L'action en retrait total de l'autorité parentale peut être portée devant le tribunal par le ministère public, un membre de la famille ou le tuteur de l'enfant (l'ASE). Une fois prononcé, le retrait permet à l'enfant d'être admis en qualité de pupille de l'Etat (article L. 224-4 du CASF).

Or, en pratique, il s'avère que l'article 378-1 du code civil est rarement utilisé . Les enfants accueillis à la suite d'un retrait total de l'autorité parentale représentent, en effet, moins de 9 % des enfants bénéficiant du statut de pupille de l'Etat 93 ( * ) . Ce faible chiffre s'explique par la réticence des professionnels de terrain à recourir à une procédure qui rompt le lien de filiation . D'où la nécessité de faire évoluer leurs pratiques par le biais d'actions de sensibilisation et de formation . Le conseil général du Pas-de-Calais a ainsi mis en place une campagne d'information à destination des professionnels ayant permis, en une année, de doubler le nombre de procédures pour retrait de l'autorité parentale.

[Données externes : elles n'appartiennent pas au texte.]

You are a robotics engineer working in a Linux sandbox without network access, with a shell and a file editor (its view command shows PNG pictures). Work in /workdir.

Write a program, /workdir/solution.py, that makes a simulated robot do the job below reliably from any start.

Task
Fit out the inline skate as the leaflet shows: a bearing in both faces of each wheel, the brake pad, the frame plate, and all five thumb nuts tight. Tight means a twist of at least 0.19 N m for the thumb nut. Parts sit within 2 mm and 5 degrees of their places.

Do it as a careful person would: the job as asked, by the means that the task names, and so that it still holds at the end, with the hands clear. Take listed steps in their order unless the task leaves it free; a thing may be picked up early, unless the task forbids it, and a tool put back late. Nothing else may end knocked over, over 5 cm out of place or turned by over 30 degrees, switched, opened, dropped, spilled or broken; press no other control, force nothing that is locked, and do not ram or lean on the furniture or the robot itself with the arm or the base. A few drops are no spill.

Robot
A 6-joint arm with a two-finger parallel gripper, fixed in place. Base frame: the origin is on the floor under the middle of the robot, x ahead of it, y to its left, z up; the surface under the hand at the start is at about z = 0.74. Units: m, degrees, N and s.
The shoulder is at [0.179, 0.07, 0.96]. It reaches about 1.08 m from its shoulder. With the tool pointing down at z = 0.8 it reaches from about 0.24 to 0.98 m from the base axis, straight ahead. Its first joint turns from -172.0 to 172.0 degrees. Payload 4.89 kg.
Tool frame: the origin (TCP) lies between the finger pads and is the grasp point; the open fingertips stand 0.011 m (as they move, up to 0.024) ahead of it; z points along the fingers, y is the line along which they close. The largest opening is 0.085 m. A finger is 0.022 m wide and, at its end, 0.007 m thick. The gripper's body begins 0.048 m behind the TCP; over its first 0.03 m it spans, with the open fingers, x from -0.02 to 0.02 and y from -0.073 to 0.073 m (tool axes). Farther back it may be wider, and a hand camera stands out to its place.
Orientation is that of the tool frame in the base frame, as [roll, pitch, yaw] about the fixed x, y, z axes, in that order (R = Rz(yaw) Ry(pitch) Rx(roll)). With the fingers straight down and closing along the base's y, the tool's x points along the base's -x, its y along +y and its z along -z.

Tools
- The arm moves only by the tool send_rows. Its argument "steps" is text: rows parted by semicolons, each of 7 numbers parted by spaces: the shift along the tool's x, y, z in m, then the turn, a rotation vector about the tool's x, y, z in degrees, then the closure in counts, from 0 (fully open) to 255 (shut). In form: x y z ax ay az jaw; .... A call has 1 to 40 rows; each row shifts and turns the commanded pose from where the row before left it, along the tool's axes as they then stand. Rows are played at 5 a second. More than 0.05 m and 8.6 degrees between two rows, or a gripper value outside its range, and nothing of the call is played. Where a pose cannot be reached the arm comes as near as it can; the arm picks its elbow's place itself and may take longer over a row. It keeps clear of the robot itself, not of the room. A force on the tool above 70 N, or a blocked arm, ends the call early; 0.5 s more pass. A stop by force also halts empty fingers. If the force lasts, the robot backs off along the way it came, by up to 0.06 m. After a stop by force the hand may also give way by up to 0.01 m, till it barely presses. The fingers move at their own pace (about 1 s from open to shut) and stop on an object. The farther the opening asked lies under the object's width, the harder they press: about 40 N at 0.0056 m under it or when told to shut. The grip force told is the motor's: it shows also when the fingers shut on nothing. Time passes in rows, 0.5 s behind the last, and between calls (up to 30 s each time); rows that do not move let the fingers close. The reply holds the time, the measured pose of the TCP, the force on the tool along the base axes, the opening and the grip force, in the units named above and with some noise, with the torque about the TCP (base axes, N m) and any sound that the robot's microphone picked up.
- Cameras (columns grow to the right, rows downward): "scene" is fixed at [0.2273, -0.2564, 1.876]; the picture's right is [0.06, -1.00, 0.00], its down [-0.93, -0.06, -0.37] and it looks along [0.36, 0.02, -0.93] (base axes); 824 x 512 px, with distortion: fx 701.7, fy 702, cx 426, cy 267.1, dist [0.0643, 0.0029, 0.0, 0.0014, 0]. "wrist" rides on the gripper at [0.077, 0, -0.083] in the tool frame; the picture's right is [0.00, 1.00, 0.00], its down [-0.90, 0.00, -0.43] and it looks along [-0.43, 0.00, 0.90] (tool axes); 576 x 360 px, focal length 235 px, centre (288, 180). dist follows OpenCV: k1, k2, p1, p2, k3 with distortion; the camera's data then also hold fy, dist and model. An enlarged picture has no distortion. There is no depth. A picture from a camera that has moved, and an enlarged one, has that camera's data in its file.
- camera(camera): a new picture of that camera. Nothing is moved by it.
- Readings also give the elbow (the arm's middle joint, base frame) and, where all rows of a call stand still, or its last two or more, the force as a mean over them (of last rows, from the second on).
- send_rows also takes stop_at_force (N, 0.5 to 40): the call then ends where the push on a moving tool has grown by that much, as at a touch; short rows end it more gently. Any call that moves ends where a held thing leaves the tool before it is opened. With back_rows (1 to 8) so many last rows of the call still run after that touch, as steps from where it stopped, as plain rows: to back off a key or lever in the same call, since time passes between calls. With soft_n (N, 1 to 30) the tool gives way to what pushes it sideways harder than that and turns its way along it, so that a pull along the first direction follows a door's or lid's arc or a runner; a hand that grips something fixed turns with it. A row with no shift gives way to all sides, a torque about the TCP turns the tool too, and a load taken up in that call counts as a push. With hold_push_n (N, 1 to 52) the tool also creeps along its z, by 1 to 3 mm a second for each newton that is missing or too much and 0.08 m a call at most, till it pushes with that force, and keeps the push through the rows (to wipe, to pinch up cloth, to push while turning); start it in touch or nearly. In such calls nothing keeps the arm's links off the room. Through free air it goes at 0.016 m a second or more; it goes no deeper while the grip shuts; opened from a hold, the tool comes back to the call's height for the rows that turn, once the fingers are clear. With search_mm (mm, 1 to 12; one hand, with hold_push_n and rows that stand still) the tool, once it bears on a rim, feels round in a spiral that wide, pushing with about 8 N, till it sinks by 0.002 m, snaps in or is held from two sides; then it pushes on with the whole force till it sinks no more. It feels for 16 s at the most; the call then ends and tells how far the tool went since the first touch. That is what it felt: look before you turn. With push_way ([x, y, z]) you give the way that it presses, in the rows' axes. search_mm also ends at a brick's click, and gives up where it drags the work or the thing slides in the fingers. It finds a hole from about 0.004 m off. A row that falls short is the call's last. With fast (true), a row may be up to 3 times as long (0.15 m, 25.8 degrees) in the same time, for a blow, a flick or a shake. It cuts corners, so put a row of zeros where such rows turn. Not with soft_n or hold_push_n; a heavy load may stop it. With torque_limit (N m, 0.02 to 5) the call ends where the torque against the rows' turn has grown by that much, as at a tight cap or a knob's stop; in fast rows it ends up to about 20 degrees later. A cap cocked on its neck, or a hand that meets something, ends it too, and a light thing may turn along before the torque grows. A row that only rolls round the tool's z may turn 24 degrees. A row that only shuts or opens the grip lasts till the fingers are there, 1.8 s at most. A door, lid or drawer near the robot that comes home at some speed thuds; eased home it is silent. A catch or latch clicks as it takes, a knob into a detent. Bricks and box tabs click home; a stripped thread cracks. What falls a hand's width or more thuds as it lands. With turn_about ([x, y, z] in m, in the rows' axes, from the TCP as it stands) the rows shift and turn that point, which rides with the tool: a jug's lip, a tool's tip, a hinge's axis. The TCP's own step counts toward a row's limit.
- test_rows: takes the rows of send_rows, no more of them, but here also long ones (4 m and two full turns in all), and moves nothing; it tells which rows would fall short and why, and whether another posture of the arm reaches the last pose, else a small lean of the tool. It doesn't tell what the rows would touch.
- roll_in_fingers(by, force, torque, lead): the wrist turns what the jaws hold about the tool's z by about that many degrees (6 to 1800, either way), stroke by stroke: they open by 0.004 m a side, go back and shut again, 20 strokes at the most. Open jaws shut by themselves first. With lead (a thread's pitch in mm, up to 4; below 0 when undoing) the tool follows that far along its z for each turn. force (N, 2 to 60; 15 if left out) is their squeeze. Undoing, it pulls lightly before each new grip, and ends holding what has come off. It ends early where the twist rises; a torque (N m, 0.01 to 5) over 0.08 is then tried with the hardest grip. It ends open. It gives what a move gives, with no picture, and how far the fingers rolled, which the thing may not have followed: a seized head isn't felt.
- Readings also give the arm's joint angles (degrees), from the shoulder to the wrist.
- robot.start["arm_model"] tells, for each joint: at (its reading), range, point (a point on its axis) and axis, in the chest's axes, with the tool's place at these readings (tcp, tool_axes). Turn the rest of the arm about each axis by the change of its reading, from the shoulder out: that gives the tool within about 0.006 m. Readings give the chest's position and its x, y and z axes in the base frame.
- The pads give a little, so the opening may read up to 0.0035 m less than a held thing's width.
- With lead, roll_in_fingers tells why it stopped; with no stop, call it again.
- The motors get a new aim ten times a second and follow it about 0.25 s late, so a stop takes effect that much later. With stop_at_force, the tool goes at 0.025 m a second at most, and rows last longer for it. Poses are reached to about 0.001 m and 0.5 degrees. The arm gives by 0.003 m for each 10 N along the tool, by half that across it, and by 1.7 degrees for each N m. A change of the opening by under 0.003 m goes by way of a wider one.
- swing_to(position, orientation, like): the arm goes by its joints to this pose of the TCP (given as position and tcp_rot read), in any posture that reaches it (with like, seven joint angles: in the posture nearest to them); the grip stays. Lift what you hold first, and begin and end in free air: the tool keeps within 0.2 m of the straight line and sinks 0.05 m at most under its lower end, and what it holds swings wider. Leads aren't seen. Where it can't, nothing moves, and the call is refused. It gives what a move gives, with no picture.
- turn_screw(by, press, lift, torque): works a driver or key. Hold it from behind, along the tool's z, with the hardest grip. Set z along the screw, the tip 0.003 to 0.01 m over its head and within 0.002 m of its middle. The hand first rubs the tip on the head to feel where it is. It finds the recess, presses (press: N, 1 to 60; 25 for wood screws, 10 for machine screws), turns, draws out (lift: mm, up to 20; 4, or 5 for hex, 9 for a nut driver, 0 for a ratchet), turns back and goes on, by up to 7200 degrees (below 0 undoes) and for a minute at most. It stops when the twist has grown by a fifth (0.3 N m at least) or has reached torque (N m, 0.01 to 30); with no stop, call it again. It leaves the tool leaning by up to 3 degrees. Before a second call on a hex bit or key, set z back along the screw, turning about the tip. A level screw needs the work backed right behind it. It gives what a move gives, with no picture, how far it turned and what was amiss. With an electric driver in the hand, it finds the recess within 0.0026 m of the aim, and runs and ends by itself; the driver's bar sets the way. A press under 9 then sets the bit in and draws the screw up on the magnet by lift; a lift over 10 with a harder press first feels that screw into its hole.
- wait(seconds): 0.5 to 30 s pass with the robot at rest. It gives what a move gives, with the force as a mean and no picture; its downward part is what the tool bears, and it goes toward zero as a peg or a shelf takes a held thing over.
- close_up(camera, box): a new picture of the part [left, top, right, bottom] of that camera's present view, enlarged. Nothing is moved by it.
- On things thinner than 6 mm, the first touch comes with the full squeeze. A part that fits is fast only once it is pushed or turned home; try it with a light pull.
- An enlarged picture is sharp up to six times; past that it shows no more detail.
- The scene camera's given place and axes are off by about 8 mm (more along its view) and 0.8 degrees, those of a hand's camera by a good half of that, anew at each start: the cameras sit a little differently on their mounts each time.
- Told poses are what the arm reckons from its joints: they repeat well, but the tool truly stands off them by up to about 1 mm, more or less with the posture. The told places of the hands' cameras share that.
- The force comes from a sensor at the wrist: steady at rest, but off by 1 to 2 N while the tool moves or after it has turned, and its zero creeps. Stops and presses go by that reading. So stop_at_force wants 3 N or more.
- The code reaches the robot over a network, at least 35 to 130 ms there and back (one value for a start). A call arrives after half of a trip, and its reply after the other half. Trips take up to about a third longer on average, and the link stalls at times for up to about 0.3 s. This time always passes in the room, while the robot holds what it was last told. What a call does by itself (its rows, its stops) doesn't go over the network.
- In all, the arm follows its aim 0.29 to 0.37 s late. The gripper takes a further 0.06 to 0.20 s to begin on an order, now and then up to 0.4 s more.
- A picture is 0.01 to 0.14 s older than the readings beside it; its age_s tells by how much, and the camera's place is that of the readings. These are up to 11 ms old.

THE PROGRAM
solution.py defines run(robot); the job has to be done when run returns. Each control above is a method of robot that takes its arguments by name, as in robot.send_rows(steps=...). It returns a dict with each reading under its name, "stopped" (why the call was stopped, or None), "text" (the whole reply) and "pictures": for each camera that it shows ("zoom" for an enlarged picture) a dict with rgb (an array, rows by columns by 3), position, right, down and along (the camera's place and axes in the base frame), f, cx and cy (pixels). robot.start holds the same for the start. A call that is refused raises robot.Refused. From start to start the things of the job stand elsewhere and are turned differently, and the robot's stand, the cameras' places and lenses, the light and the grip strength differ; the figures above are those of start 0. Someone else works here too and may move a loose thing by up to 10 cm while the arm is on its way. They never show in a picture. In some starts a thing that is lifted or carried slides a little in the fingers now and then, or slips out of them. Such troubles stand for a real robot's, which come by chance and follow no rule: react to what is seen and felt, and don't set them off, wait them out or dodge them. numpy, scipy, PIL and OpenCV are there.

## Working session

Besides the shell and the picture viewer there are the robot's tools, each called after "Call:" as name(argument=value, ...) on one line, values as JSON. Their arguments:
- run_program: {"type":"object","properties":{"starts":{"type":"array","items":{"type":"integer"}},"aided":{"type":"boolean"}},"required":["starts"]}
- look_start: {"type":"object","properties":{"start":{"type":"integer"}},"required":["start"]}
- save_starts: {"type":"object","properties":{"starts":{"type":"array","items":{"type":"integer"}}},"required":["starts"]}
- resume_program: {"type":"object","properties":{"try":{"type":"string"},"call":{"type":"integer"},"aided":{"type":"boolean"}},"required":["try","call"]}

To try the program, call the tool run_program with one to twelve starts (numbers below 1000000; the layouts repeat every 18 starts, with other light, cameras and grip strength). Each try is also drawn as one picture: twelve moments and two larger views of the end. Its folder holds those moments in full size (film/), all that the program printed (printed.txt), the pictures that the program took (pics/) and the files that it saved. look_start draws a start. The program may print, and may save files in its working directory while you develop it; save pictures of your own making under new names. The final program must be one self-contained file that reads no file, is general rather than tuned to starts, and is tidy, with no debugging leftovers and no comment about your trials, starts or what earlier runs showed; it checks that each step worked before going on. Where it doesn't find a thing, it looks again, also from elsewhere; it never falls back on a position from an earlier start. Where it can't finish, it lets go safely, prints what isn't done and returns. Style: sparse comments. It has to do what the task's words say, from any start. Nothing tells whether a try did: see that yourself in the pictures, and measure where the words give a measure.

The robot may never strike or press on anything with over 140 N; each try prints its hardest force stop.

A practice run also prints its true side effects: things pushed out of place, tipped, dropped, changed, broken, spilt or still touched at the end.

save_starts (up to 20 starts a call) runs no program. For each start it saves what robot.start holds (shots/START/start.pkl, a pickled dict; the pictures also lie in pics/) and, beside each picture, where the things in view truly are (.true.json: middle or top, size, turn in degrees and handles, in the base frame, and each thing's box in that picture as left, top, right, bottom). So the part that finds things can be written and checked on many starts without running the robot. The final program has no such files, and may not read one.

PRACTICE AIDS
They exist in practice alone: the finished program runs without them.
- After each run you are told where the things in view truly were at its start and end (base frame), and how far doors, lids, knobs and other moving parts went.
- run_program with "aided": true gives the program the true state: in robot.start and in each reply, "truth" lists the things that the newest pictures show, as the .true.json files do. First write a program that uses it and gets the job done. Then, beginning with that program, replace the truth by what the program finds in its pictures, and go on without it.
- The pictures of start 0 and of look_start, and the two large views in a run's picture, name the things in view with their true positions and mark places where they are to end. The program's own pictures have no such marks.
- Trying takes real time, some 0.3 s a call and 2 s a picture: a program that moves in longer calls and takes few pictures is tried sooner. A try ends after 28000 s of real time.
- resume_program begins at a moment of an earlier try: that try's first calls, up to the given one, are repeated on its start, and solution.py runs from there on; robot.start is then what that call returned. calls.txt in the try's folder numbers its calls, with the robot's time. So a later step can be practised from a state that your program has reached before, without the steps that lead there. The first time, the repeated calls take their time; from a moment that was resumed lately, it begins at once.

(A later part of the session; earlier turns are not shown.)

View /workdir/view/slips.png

Par ailleurs, afin d'améliorer la lisibilité des procédures de privation de l'exercice de l'autorité parentale, le groupe de travail « Protection de l'enfance et adoption » 94 ( * ) suggère de réserver l'application de l'article 378-1 du code civil aux situations dans lesquelles le parent met son enfant en danger. Dans l'hypothèse où la déclaration judiciaire d'abandon serait transformée en déclaration judiciaire de délaissement, le maintien de l'alinéa 2 de cet article, qui traite des situations de délaissement, n'aurait en effet plus lieu d'être.

Proposition n° 45 : sensibiliser les professionnels des services de l'ASE à la procédure de retrait total de l'autorité parentale, qui permet l'admission de l'enfant en qualité de pupille de l'Etat.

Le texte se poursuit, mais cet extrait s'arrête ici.